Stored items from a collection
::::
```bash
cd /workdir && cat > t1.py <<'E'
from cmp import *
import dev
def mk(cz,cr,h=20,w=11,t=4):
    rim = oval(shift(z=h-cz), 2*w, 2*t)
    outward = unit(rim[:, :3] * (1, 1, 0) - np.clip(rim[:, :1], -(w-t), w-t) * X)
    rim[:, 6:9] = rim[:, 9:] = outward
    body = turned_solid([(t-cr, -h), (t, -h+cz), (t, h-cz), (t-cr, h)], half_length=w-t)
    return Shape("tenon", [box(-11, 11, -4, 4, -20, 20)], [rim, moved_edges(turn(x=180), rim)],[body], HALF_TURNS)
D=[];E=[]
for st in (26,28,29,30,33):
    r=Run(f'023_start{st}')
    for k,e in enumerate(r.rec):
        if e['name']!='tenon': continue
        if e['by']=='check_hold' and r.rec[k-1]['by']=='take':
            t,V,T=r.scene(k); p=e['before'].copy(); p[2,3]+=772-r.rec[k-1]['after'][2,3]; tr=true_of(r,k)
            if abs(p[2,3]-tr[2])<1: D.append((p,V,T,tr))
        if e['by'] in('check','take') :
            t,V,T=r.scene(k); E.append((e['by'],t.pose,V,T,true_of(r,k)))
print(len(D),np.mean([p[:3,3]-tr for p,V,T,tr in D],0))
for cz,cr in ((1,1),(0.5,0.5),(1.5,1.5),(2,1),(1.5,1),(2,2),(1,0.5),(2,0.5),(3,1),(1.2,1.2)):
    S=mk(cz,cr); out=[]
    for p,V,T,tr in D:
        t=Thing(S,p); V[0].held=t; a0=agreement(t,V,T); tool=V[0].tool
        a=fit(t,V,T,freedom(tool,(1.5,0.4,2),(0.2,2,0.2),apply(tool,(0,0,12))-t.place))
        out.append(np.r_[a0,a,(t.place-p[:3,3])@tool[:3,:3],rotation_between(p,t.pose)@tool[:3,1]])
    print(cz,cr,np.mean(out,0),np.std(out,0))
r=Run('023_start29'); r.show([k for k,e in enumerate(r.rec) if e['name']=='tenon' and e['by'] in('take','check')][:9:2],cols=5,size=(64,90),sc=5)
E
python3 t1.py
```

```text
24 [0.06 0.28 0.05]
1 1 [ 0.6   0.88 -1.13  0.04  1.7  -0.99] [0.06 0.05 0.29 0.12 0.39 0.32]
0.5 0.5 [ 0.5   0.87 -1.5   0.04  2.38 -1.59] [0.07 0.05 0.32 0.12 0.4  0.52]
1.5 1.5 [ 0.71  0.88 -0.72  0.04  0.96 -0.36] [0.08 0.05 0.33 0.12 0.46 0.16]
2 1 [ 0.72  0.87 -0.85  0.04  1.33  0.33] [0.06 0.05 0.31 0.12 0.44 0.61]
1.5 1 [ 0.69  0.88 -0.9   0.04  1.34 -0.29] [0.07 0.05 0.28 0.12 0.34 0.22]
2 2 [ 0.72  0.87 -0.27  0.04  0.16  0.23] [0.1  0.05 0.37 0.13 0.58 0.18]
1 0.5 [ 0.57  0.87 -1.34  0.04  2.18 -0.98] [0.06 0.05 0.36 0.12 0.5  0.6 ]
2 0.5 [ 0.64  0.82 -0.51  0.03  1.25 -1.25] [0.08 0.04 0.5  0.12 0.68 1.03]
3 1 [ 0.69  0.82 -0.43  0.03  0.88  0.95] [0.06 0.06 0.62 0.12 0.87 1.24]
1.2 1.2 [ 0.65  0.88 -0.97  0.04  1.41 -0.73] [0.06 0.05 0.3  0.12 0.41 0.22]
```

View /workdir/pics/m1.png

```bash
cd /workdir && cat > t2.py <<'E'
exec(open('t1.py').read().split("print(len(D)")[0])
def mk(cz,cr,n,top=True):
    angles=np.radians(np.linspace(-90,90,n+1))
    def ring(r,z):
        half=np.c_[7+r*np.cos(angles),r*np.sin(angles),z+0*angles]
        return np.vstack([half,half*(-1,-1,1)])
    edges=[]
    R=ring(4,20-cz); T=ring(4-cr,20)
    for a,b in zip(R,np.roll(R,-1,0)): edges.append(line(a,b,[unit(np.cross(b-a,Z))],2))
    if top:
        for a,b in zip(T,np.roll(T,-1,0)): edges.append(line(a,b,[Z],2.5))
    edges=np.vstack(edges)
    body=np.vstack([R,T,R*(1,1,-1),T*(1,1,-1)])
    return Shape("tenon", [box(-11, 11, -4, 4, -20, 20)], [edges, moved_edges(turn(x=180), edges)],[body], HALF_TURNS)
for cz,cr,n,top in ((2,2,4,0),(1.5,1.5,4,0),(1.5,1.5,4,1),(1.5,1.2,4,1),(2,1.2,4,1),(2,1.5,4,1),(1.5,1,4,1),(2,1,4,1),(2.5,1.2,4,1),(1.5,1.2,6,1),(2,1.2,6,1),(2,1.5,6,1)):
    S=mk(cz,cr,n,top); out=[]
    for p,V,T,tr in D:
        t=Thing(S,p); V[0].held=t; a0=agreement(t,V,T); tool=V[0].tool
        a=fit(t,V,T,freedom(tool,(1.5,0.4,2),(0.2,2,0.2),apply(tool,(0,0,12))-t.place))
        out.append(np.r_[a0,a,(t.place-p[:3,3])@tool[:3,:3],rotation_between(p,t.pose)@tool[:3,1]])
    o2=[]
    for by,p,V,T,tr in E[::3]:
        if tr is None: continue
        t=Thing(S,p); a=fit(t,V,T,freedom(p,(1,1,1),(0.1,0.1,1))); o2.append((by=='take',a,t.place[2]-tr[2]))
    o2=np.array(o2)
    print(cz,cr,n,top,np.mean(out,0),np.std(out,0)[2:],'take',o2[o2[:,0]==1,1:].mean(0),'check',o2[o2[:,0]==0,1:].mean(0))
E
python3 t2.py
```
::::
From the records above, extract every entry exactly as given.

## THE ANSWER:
```bash
cd /workdir && cat > t1.py <<'E'
from cmp import *
import dev
def mk(cz,cr,h=20,w=11,t=4):
    rim = oval(shift(z=h-cz), 2*w, 2*t)
    outward = unit(rim[:, :3] * (1, 1, 0) - np.clip(rim[:, :1], -(w-t), w-t) * X)
    rim[:, 6:9] = rim[:, 9:] = outward
    body = turned_solid([(t-cr, -h), (t, -h+cz), (t, h-cz), (t-cr, h)], half_length=w-t)
    return Shape("tenon", [box(-11, 11, -4, 4, -20, 20)], [rim, moved_edges(turn(x=180), rim)],[body], HALF_TURNS)
D=[];E=[]
for st in (26,28,29,30,33):
    r=Run(f'023_start{st}')
    for k,e in enumerate(r.rec):
        if e['name']!='tenon': continue
        if e['by']=='check_hold' and r.rec[k-1]['by']=='take':
            t,V,T=r.scene(k); p=e['before'].copy(); p[2,3]+=772-r.rec[k-1]['after'][2,3]; tr=true_of(r,k)
            if abs(p[2,3]-tr[2])<1: D.append((p,V,T,tr))
        if e['by'] in('check','take') :
            t,V,T=r.scene(k); E.append((e['by'],t.pose,V,T,true_of(r,k)))
print(len(D),np.mean([p[:3,3]-tr for p,V,T,tr in D],0))
for cz,cr in ((1,1),(0.5,0.5),(1.5,1.5),(2,1),(1.5,1),(2,2),(1,0.5),(2,0.5),(3,1),(1.2,1.2)):
    S=mk(cz,cr); out=[]
    for p,V,T,tr in D:
        t=Thing(S,p); V[0].held=t; a0=agreement(t,V,T); tool=V[0].tool
        a=fit(t,V,T,freedom(tool,(1.5,0.4,2),(0.2,2,0.2),apply(tool,(0,0,12))-t.place))
        out.append(np.r_[a0,a,(t.place-p[:3,3])@tool[:3,:3],rotation_between(p,t.pose)@tool[:3,1]])
    print(cz,cr,np.mean(out,0),np.std(out,0))
r=Run('023_start29'); r.show([k for k,e in enumerate(r.rec) if e['name']=='tenon' and e['by'] in('take','check')][:9:2],cols=5,size=(64,90),sc=5)
E
python3 t1.py
```

```text
24 [0.06 0.28 0.05]
1 1 [ 0.6   0.88 -1.13  0.04  1.7  -0.99] [0.06 0.05 0.29 0.12 0.39 0.32]
0.5 0.5 [ 0.5   0.87 -1.5   0.04  2.38 -1.59] [0.07 0.05 0.32 0.12 0.4  0.52]
1.5 1.5 [ 0.71  0.88 -0.72  0.04  0.96 -0.36] [0.08 0.05 0.33 0.12 0.46 0.16]
2 1 [ 0.72  0.87 -0.85  0.04  1.33  0.33] [0.06 0.05 0.31 0.12 0.44 0.61]
1.5 1 [ 0.69  0.88 -0.9   0.04  1.34 -0.29] [0.07 0.05 0.28 0.12 0.34 0.22]
2 2 [ 0.72  0.87 -0.27  0.04  0.16  0.23] [0.1  0.05 0.37 0.13 0.58 0.18]
1 0.5 [ 0.57  0.87 -1.34  0.04  2.18 -0.98] [0.06 0.05 0.36 0.12 0.5  0.6 ]
2 0.5 [ 0.64  0.82 -0.51  0.03  1.25 -1.25] [0.08 0.04 0.5  0.12 0.68 1.03]
3 1 [ 0.69  0.82 -0.43  0.03  0.88  0.95] [0.06 0.06 0.62 0.12 0.87 1.24]
1.2 1.2 [ 0.65  0.88 -0.97  0.04  1.41 -0.73] [0.06 0.05 0.3  0.12 0.41 0.22]
```

View /workdir/pics/m1.png

```bash
cd /workdir && cat > t2.py <<'E'
exec(open('t1.py').read().split("print(len(D)")[0])
def mk(cz,cr,n,top=True):
    angles=np.radians(np.linspace(-90,90,n+1))
    def ring(r,z):
        half=np.c_[7+r*np.cos(angles),r*np.sin(angles),z+0*angles]
        return np.vstack([half,half*(-1,-1,1)])
    edges=[]
    R=ring(4,20-cz); T=ring(4-cr,20)
    for a,b in zip(R,np.roll(R,-1,0)): edges.append(line(a,b,[unit(np.cross(b-a,Z))],2))
    if top:
        for a,b in zip(T,np.roll(T,-1,0)): edges.append(line(a,b,[Z],2.5))
    edges=np.vstack(edges)
    body=np.vstack([R,T,R*(1,1,-1),T*(1,1,-1)])
    return Shape("tenon", [box(-11, 11, -4, 4, -20, 20)], [edges, moved_edges(turn(x=180), edges)],[body], HALF_TURNS)
for cz,cr,n,top in ((2,2,4,0),(1.5,1.5,4,0),(1.5,1.5,4,1),(1.5,1.2,4,1),(2,1.2,4,1),(2,1.5,4,1),(1.5,1,4,1),(2,1,4,1),(2.5,1.2,4,1),(1.5,1.2,6,1),(2,1.2,6,1),(2,1.5,6,1)):
    S=mk(cz,cr,n,top); out=[]
    for p,V,T,tr in D:
        t=Thing(S,p); V[0].held=t; a0=agreement(t,V,T); tool=V[0].tool
        a=fit(t,V,T,freedom(tool,(1.5,0.4,2),(0.2,2,0.2),apply(tool,(0,0,12))-t.place))
        out.append(np.r_[a0,a,(t.place-p[:3,3])@tool[:3,:3],rotation_between(p,t.pose)@tool[:3,1]])
    o2=[]
    for by,p,V,T,tr in E[::3]:
        if tr is None: continue
        t=Thing(S,p); a=fit(t,V,T,freedom(p,(1,1,1),(0.1,0.1,1))); o2.append((by=='take',a,t.place[2]-tr[2]))
    o2=np.array(o2)
    print(cz,cr,n,top,np.mean(out,0),np.std(out,0)[2:],'take',o2[o2[:,0]==1,1:].mean(0),'check',o2[o2[:,0]==0,1:].mean(0))
E
python3 t2.py
```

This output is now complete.